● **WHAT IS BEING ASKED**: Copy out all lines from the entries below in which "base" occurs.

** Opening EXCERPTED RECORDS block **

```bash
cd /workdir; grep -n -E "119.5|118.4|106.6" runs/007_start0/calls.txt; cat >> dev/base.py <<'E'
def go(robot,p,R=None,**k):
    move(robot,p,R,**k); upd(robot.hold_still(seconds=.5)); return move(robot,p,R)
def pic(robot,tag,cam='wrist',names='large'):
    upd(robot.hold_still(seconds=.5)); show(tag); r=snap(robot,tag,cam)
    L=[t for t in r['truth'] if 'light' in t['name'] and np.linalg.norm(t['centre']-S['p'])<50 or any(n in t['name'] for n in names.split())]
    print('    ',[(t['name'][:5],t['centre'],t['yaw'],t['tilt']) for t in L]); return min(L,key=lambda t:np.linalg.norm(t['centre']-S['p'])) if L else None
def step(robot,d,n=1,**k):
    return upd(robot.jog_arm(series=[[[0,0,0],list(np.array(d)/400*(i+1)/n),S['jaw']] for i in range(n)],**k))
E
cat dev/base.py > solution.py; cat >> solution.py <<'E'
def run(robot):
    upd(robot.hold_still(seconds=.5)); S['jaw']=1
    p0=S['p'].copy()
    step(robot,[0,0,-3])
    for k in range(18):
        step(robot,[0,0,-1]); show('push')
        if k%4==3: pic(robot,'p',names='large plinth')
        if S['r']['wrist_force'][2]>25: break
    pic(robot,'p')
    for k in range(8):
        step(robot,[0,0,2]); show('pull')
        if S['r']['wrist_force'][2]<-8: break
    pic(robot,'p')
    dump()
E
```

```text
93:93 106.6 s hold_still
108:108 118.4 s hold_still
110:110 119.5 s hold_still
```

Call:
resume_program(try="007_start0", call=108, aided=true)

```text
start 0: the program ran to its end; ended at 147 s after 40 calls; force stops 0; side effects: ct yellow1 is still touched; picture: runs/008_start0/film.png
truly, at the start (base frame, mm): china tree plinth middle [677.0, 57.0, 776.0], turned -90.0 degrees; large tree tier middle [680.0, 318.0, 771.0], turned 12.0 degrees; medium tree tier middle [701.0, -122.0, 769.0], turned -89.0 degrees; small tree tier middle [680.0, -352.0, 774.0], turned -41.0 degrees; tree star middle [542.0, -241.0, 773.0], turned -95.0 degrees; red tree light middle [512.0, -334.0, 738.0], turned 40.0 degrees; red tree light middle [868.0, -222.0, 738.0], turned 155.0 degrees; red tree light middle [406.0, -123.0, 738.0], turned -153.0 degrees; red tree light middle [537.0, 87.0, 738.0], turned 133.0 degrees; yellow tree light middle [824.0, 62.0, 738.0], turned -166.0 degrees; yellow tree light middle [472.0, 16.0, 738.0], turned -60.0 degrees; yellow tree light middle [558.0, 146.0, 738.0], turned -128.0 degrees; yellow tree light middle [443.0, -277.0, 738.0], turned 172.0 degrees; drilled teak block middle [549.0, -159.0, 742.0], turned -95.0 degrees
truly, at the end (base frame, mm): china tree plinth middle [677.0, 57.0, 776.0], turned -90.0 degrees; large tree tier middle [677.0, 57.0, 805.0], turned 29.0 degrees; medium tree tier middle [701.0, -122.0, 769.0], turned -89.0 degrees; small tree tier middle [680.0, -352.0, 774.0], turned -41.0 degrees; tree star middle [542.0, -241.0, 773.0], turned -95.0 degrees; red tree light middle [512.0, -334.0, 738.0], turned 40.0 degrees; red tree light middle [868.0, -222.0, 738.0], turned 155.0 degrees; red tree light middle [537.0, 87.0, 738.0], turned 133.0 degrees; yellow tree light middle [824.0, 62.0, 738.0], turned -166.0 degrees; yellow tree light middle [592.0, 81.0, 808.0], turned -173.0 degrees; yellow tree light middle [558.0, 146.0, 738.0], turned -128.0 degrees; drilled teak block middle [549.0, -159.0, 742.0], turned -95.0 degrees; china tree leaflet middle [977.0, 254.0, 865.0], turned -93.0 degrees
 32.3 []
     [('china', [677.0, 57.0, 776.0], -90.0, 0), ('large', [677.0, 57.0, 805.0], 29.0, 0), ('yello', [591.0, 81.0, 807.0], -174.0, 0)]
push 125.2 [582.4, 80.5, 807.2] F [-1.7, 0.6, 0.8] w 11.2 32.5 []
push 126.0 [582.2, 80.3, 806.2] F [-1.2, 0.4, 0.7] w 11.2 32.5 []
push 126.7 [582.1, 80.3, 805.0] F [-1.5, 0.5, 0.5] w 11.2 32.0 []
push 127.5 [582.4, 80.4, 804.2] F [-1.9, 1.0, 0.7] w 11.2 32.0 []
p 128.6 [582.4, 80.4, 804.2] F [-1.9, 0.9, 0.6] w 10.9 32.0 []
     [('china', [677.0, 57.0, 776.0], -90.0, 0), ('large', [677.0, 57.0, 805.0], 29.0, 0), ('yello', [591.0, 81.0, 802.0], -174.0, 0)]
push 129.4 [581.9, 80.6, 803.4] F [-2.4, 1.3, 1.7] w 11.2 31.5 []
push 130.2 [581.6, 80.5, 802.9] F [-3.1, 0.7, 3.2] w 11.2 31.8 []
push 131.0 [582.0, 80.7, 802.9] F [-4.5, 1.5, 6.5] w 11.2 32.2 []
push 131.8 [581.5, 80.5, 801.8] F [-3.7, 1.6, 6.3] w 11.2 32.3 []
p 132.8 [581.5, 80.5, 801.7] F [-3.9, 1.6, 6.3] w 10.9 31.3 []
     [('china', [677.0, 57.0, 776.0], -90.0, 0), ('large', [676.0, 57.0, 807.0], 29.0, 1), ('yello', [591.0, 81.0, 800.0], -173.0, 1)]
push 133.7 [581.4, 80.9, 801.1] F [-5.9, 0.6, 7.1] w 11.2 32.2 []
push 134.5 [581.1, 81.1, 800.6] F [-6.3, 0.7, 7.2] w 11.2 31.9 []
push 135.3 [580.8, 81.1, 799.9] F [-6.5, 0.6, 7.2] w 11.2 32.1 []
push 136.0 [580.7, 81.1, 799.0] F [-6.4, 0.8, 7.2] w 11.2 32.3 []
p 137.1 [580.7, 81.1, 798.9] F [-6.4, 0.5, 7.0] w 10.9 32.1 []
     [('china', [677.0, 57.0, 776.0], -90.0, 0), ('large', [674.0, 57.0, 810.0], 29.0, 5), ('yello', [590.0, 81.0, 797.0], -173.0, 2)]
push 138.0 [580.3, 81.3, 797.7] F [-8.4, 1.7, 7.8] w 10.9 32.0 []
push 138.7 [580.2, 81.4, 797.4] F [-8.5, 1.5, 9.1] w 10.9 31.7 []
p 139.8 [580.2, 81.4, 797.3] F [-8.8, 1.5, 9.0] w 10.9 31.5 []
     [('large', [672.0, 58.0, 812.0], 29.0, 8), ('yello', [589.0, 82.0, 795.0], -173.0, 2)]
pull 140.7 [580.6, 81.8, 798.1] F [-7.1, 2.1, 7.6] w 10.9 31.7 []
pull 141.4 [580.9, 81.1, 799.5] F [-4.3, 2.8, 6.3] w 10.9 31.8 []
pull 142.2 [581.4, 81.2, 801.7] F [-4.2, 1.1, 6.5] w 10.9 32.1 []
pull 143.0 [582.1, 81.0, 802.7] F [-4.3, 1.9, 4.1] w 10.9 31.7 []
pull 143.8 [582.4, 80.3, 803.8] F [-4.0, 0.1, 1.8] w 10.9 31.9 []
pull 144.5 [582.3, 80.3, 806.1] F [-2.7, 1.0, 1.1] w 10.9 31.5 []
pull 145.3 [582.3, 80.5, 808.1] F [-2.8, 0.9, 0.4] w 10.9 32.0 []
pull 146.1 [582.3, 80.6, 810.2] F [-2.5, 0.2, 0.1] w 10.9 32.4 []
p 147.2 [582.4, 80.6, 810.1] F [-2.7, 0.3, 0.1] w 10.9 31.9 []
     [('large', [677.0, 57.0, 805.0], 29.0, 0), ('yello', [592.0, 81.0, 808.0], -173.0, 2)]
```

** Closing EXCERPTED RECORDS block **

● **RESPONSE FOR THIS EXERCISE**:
cd /workdir; grep -n -E "119.5|118.4|106.6" runs/007_start0/calls.txt; cat >> dev/base.py <<'E'
cat dev/base.py > solution.py; cat >> solution.py <<'E'
truly, at the start (base frame, mm): china tree plinth middle [677.0, 57.0, 776.0], turned -90.0 degrees; large tree tier middle [680.0, 318.0, 771.0], turned 12.0 degrees; medium tree tier middle [701.0, -122.0, 769.0], turned -89.0 degrees; small tree tier middle [680.0, -352.0, 774.0], turned -41.0 degrees; tree star middle [542.0, -241.0, 773.0], turned -95.0 degrees; red tree light middle [512.0, -334.0, 738.0], turned 40.0 degrees; red tree light middle [868.0, -222.0, 738.0], turned 155.0 degrees; red tree light middle [406.0, -123.0, 738.0], turned -153.0 degrees; red tree light middle [537.0, 87.0, 738.0], turned 133.0 degrees; yellow tree light middle [824.0, 62.0, 738.0], turned -166.0 degrees; yellow tree light middle [472.0, 16.0, 738.0], turned -60.0 degrees; yellow tree light middle [558.0, 146.0, 738.0], turned -128.0 degrees; yellow tree light middle [443.0, -277.0, 738.0], turned 172.0 degrees; drilled teak block middle [549.0, -159.0, 742.0], turned -95.0 degrees
truly, at the end (base frame, mm): china tree plinth middle [677.0, 57.0, 776.0], turned -90.0 degrees; large tree tier middle [677.0, 57.0, 805.0], turned 29.0 degrees; medium tree tier middle [701.0, -122.0, 769.0], turned -89.0 degrees; small tree tier middle [680.0, -352.0, 774.0], turned -41.0 degrees; tree star middle [542.0, -241.0, 773.0], turned -95.0 degrees; red tree light middle [512.0, -334.0, 738.0], turned 40.0 degrees; red tree light middle [868.0, -222.0, 738.0], turned 155.0 degrees; red tree light middle [537.0, 87.0, 738.0], turned 133.0 degrees; yellow tree light middle [824.0, 62.0, 738.0], turned -166.0 degrees; yellow tree light middle [592.0, 81.0, 808.0], turned -173.0 degrees; yellow tree light middle [558.0, 146.0, 738.0], turned -128.0 degrees; drilled teak block middle [549.0, -159.0, 742.0], turned -95.0 degrees; china tree leaflet middle [977.0, 254.0, 865.0], turned -93.0 degrees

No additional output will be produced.